French anthropologist Levi-Strauss dead at 100

French anthropologist Levi-Strauss dead at 100

French anthropologist Claude Levi-Strauss, who helped shape Western thinking about human civilisation, has died at the age of 100, his publisher Plon said Tuesday.

Levi-Strauss died overnight Saturday to Sunday, according to fellow academics at the school of social sciences.

Trained as a philosopher, Levi-Strauss shot to prominence with his 1955 book "Tristes Tropiques" (A World on the Wane), a haunting account of travels and studies in the Amazon basin and one of the 20th century's major works.

He was a leading proponent of structuralism, which sought to uncover the hidden, unconscious or primitive patterns of thought believed to determine the outer reality of human culture and relationships.

Structuralism was also, Levi-Strauss liked to say, "the search for unsuspected harmonies."

He had feted his 100th birthday on November 28, 2008.

French academia and the cultural elite had mobilised to pay homage to Levi-Strauss with a programme of films, lectures and reflection on his contribution to modern thinking.

Among the more striking conclusions of his work was the idea that there is no fundamental difference between the belief systems and myths of so-called "primitive" races and those of modern western societies.

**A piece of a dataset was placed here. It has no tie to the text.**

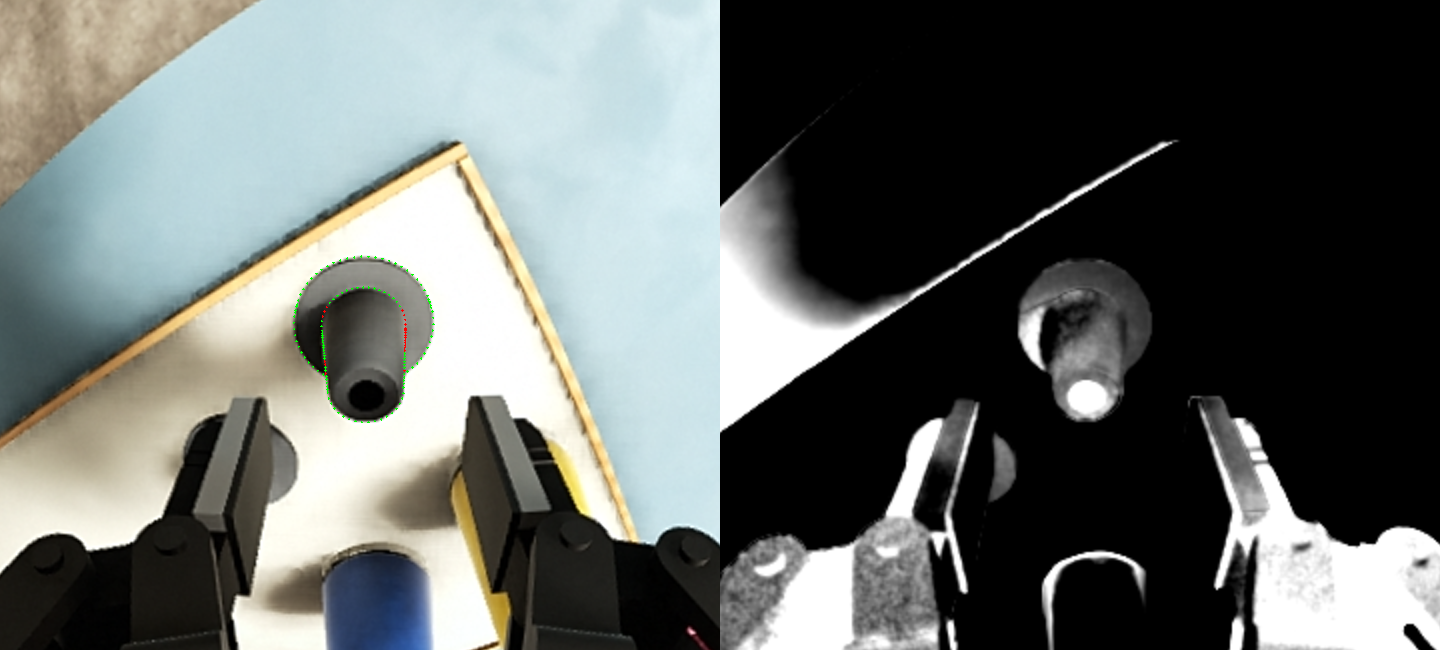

He was the oldest member of France's prestigious Academie of leading intellectual figures, a respected but retiring figure, who had said he no longer felt at home on an overpopulated planet.

"France has lost one of its most remarkable and renowned intellectuals whose major work will continue to expand the thoughts of those who seek to better understand human societies," Foreign Minister Bernard Kouchner said.

In a 2005 television interview, Levi-Strauss expressed worry about ending his days in "this world that I do not love."

"What I see are the current devastation, the frightening disappearances of living species, be they plants or animals.

"Because of its current density, the human species is living in a type of internally poisonous regime and I think of the present, of the world in which I am ending my days, as this world that I do not love," he said.

Levi-Strauss was born in Brussels in 1908, the son of French Jewish parents from the German-speaking region of Alsace. He studied philosophy and in 1935 went to Brazil, where he became a professor at the University of Sao Paolo.

He studied the lives of the tribes of the Mato Grosso and the Amazonian rainforest, collecting material for theories on the underlying structures of human relationships and myths shared by various cultures.

Returning to France in 1939 he was conscripted, but after the Nazi invasion he was, as a Jew, forced to flee to the United States, where he taught while awaiting his chance to return home and restart his career.

He was given the chair in social anthropology at the College de France in 1959, where he worked until retirement in 1982.

In 1973, he was the first ethnologist to join the Academie.

"Straddling the worlds of philosophy and science, his work is essential for any attempt to reflect on our society and how it works," said Denis Bertholet, one of Levi-Strauss' biographers.

"He had an ecological approach to the world and to individuals that was ahead of its time."

Levi-Strauss said that in "The Savage Mind", he was not merely studying the thoughts of primitive peoples but the underlying structures of all thought.

"It is not so much the thoughts of savages but the savage thought," he said. "It's a form which is the prerogative of all humanity, which we can find in ourselves but which we prefer to go and seek in exotic societies."

Levi-Strauss was married three times, and had two sons.